Zeitschrift für mikrobielle und biochemische Technologie

Abstrakt

Vergleich zwischen zwei Erwinia carotovora L-Asparaginase II-Konstruktionen: Klonierung, heterologe Expression, Reinigung und kinetische Charakterisierung

Priscila Lamb Wink, Heique Marlis Bogdawa, Gaby Renard, Jocelei Maria Chies, Luiz Augusto Basso und Diógenes Santiago Santos

L-Asparaginase II aus Erwinia carotovora könnte eine wichtige alternative Therapie in der Behandlung akuter lymphatischer Leukämie im Kindesalter darstellen, trotz ihrer vielversprechenden niedrigeren Glutaminaseaktivität als die L-Asparaginasen II aus Escherichia coli und Erwinia chrysanthemi , die derzeit zur Behandlung dieser Krankheit eingesetzt werden.
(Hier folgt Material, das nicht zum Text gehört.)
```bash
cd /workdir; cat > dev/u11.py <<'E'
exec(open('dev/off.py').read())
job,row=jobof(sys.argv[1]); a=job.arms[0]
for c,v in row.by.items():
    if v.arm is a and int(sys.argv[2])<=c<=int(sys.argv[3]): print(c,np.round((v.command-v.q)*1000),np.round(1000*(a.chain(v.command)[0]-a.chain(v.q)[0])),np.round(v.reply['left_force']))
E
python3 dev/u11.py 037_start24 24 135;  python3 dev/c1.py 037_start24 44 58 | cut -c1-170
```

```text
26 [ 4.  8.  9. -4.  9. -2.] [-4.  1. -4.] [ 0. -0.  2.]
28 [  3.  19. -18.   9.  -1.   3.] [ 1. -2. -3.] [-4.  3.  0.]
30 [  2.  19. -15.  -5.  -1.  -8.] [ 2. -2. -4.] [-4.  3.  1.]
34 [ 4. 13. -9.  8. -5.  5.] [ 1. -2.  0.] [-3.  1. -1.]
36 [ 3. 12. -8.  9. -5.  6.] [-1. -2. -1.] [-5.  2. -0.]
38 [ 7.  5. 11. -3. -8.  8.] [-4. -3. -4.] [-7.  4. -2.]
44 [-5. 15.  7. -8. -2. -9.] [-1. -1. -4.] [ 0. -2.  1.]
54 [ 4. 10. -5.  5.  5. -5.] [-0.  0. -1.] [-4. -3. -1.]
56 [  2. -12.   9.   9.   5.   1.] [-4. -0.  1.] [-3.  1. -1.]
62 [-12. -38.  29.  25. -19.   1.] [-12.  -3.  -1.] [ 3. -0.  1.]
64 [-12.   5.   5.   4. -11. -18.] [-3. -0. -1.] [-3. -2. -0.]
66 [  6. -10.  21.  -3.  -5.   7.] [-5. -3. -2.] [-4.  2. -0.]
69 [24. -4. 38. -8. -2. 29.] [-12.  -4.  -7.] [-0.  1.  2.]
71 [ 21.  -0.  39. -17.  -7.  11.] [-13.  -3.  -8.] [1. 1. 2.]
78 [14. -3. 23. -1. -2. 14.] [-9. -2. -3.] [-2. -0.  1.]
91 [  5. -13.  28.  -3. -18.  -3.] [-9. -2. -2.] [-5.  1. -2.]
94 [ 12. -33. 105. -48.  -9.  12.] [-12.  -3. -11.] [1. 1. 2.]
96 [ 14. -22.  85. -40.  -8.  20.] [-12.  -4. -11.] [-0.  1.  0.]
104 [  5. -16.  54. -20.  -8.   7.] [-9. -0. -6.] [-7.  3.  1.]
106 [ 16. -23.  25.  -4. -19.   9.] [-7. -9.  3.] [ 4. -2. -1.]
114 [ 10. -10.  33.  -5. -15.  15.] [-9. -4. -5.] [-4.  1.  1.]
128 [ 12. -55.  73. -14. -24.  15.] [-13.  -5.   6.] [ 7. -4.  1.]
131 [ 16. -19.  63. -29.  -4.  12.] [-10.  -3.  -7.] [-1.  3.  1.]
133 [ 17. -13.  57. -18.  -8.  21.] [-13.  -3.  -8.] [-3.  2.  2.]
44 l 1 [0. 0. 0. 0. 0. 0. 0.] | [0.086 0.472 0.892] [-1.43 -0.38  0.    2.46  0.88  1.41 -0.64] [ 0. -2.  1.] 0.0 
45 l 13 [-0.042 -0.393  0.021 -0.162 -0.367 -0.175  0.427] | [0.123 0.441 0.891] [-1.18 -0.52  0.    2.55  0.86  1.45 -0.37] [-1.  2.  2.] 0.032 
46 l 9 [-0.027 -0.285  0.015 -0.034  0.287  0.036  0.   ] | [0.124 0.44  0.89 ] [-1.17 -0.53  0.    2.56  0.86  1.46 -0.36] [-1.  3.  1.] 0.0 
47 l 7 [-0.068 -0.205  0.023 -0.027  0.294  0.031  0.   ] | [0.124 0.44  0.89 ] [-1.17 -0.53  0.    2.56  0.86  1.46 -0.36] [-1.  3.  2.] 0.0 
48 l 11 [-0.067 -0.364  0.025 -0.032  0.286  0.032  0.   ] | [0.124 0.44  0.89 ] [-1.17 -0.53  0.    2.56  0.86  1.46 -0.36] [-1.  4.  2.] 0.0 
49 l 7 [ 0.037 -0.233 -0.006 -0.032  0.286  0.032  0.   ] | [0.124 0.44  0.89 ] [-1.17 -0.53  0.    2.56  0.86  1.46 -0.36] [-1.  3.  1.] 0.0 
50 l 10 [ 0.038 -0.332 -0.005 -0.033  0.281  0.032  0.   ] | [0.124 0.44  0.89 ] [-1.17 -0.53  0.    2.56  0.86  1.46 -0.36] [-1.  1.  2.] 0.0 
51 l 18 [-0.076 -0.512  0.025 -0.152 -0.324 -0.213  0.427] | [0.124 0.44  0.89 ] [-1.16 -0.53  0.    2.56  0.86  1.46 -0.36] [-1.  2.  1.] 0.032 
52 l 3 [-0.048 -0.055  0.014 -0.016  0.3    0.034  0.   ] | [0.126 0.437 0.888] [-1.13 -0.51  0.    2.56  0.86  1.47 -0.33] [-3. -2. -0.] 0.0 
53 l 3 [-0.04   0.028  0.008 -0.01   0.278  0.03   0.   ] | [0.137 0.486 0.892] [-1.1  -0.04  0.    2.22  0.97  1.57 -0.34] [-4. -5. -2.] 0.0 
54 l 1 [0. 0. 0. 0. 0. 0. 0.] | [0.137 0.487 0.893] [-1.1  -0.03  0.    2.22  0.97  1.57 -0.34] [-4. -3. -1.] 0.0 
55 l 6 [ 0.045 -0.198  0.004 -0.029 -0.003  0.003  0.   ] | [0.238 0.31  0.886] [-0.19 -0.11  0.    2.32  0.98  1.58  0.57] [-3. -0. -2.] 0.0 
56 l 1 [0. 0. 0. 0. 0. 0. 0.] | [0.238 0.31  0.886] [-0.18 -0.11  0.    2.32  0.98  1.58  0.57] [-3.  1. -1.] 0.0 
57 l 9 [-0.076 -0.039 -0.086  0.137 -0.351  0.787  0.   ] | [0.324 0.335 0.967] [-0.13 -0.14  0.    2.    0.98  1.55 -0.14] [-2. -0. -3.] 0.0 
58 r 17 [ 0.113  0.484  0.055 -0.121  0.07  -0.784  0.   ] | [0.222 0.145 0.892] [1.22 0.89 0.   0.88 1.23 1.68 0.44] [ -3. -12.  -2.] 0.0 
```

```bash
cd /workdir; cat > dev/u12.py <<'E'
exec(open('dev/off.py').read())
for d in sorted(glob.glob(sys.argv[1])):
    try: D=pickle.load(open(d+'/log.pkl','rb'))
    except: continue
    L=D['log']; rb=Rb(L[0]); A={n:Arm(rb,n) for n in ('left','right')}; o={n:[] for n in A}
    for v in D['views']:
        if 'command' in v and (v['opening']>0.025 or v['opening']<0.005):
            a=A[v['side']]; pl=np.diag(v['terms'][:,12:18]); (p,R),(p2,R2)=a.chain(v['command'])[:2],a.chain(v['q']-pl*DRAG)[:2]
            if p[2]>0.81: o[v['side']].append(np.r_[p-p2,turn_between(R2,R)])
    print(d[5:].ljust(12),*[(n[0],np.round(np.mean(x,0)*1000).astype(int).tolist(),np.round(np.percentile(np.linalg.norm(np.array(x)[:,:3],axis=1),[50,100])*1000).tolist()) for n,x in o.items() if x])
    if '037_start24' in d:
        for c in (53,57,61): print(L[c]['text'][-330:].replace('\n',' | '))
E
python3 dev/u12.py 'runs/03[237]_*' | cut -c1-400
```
Hier beschreiben wir das Klonen, die Expression, die Reinigung und die Bestimmung der kinetischen Steady-State-Parameter für L-Asparaginase II aus E. carotovora: mit (AspSP) und ohne Signalpeptid (AspMP). AspMP wurde in einem einstufigen Protokoll mit 91 % Ausbeute bis zur Homogenität gereinigt, AspSP in einem zweistufigen Protokoll mit 28 % Ausbeute. Außerdem wiesen beide Enzyme ähnlich hohe spezifische Aktivitäten auf: 208,1 bzw. 237,6 U mg ^-1 . Die Km- und k _cat -Werte zeigten, dass AspMP eine geringere Glutaminaseaktivität als AspSP aufweist. Darüber hinaus wird AspMP durch ein einfacheres Reinigungsprotokoll und mit höherer Ausbeute hergestellt. Dieser Prozess kann für die Produktion im großen Maßstab geeignet sein und für Forscher und biopharmazeutische Unternehmen von Interesse sein.